They say they want to regulate newspaper boxes because they think the boxes are unsightly. In a briefing today, council member Steve Salazar asked Theresa O´Donnell, director of development services for the city, how much her proposed news rack clean-up rules will cost the taxpayers. She said, “We think initially for implementation for downtown, we will spend about spend $877,000, plus about $321,000 for new staff, so a total cost of $1.2M for the initial implementation.”

They’re creating a whole new government agency: The Department of News Rack Enforcement. And that’s just for starters, doing it in downtown alone. Then they’re going to fan out and do this thing all over the city.

To begin with, the $377,000 a year for staff will pay for only four news rack enforcers for downtown. Think what it will be when the Department of News Rack Enforcement is citywide.

There will be hundreds of news rack enforcers at a cost of gigahoolians. News rack enforcement will become a career. It will be on the curricula of junior colleges. Law schools will offer courses in how to deal with and influence the Dallas Department of News rack Enforcement.

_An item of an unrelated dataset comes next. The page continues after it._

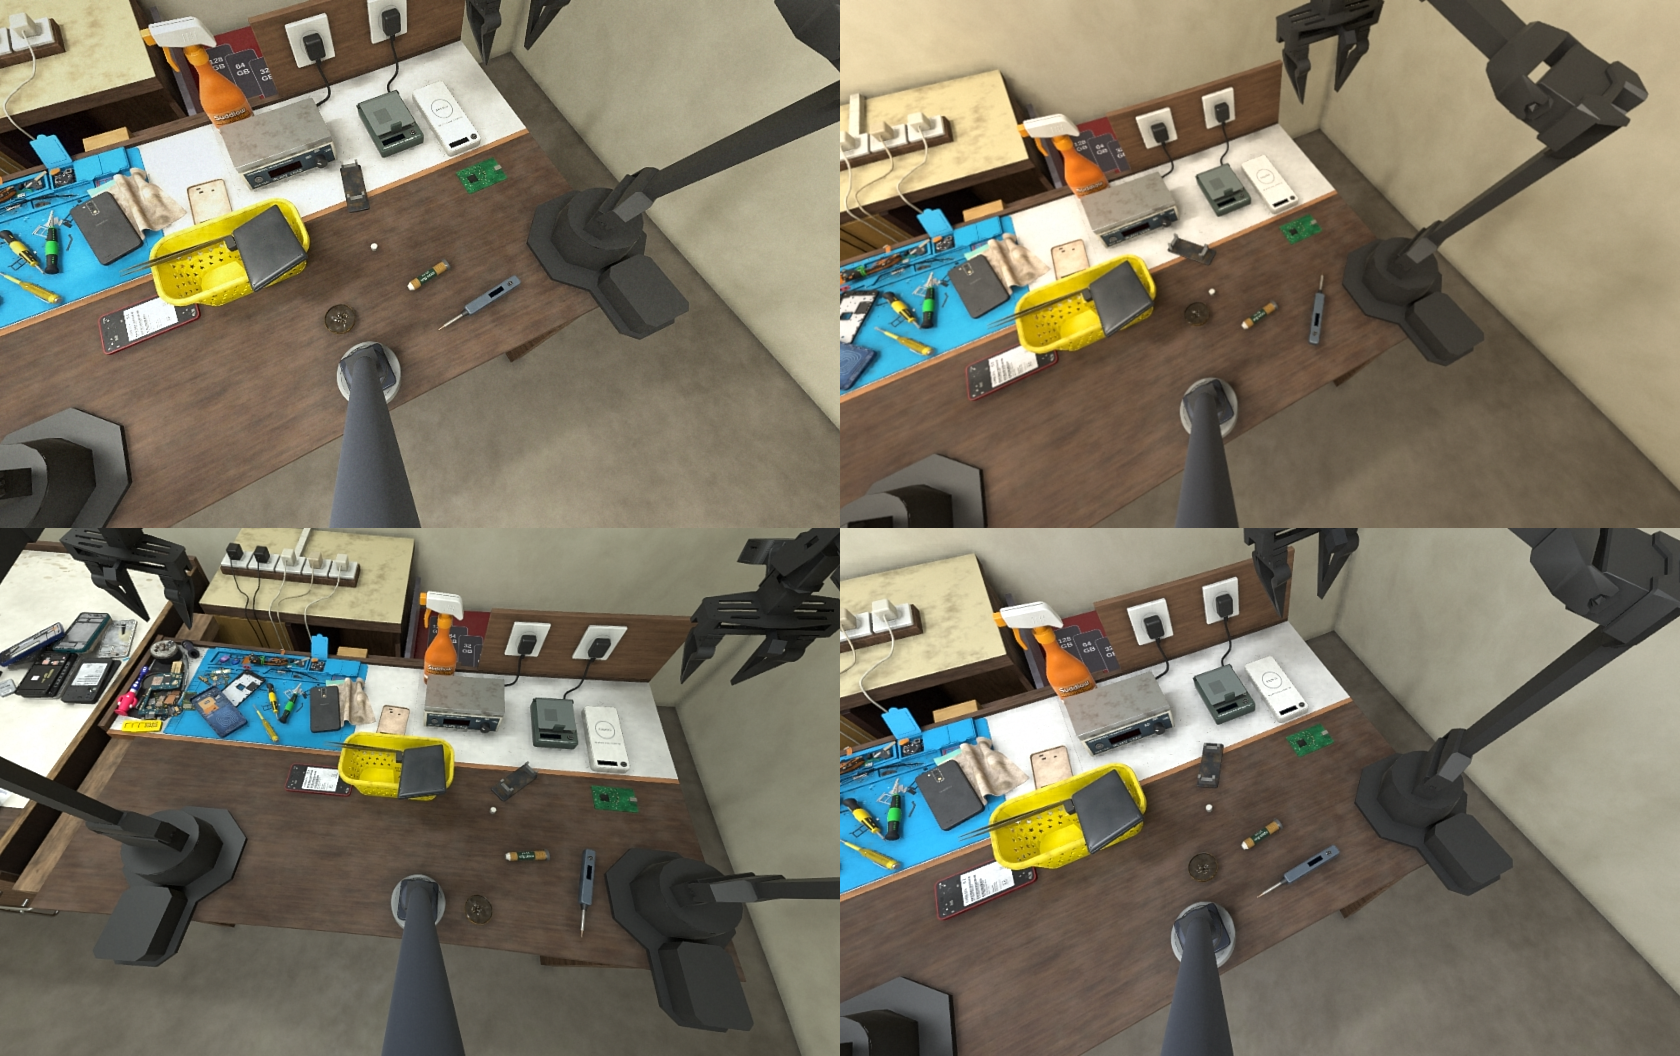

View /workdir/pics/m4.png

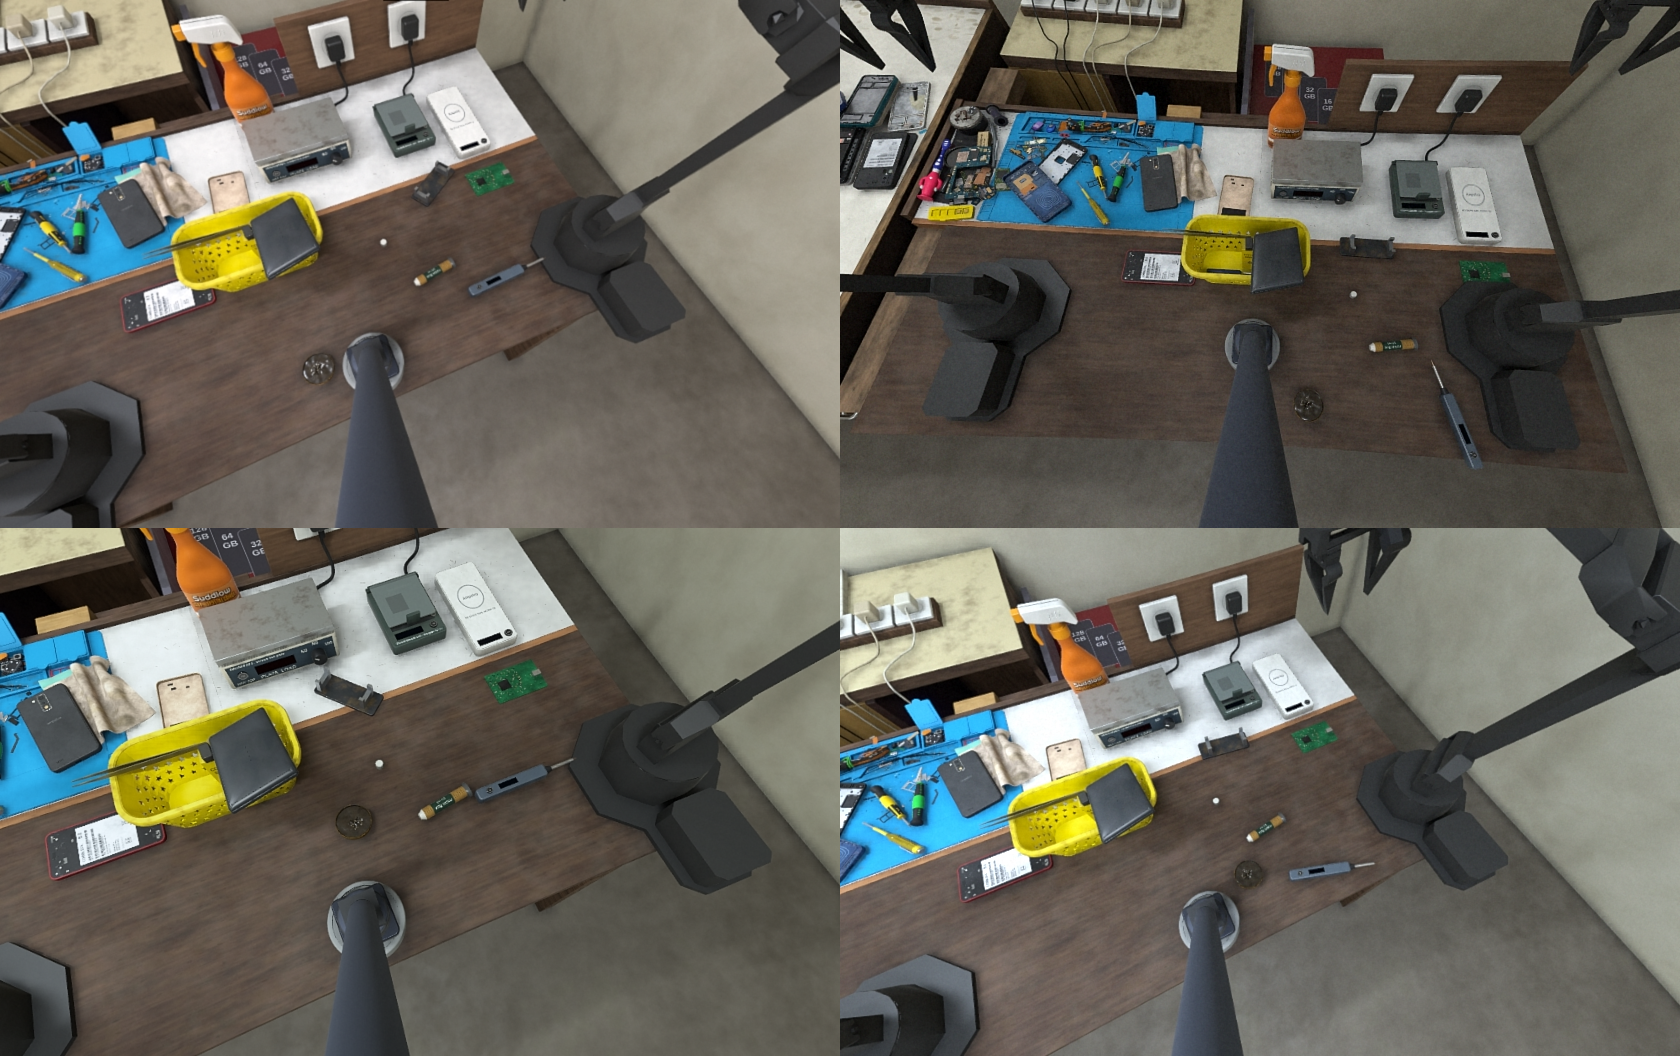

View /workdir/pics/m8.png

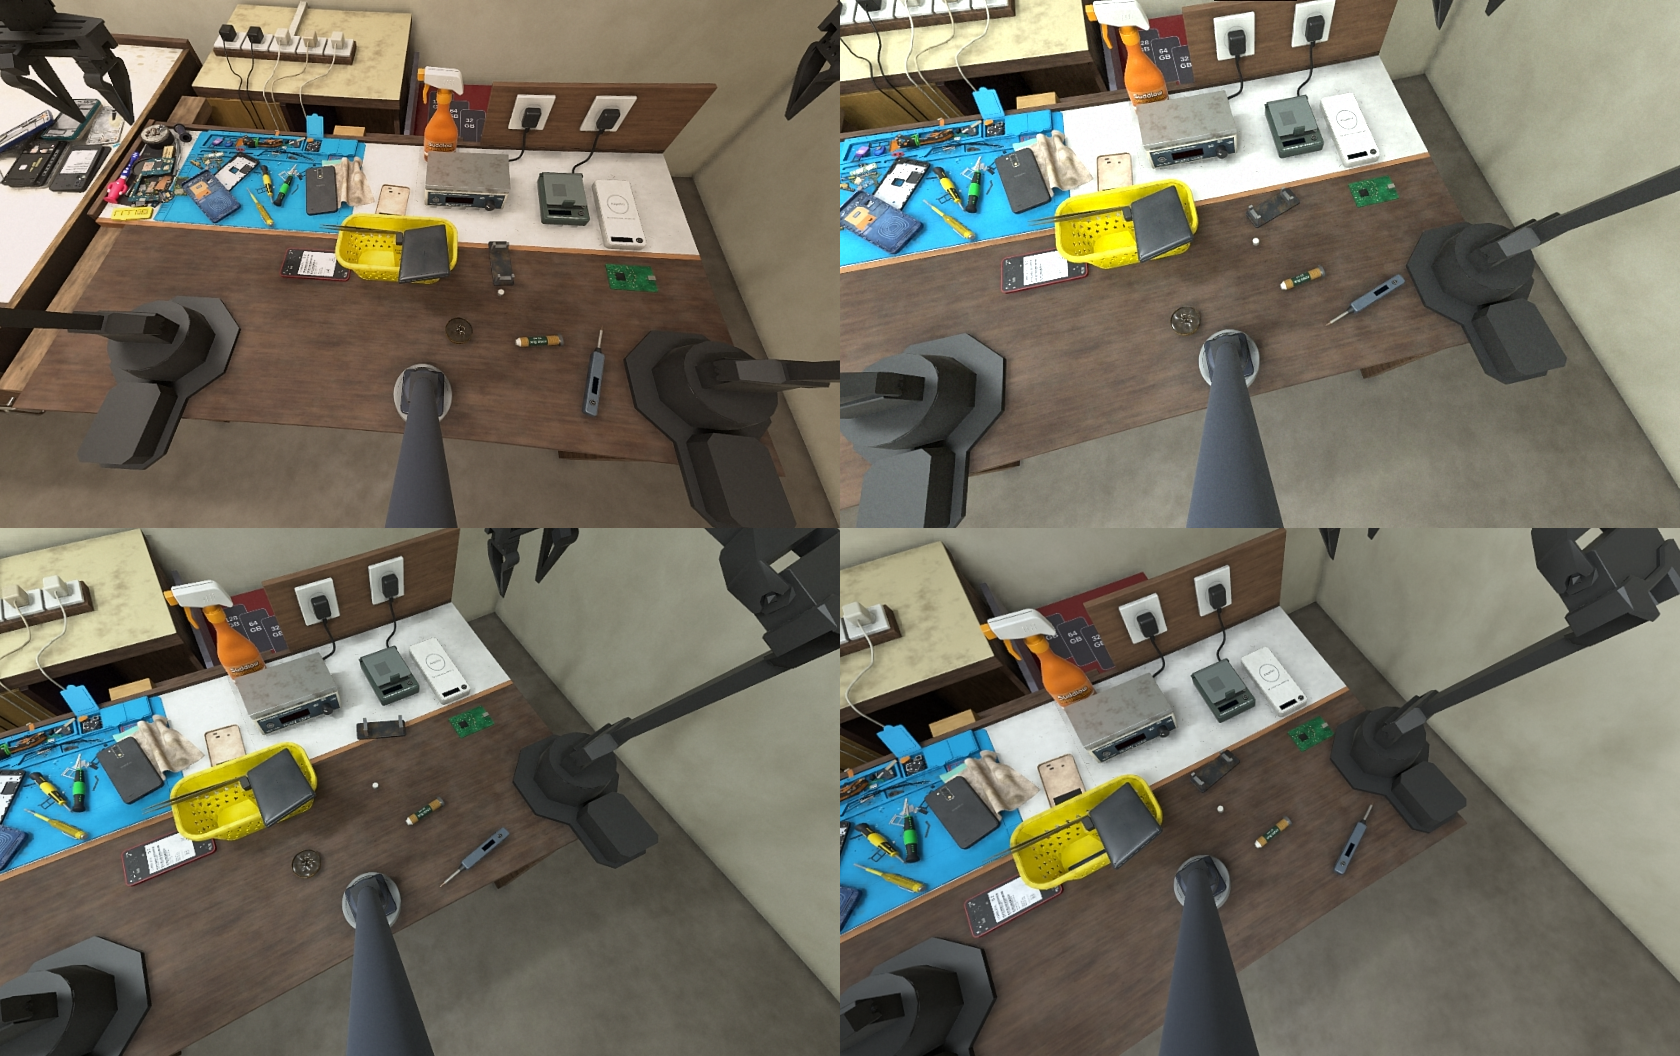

But, of course, O’Donnell assured the council that eventually the taxpayers won’t feel a thing, because the whole operation will be paid for from fees charged to newspaper publishers. Freedom of the press, turns out, comes with a price tag after all in this town: $174 a year for each box in which a publication distributes its paper, which represents a tenfold increase over current costs.

Sure, and about the time small newspapers really have to fork over that kind of money to the city, the Harvard Business School will start teaching a course called, “How to tell the City of Dallas to kiss your ass.”

At the end of the briefing today the city council voted unanimously to adopt the new law forcing all publishers to put their newspapers in official government-issued news racks -- but even then they're not guaranteed a spot. Something to do with a lottery system. Or just Ron Natinsky's thumbs-up.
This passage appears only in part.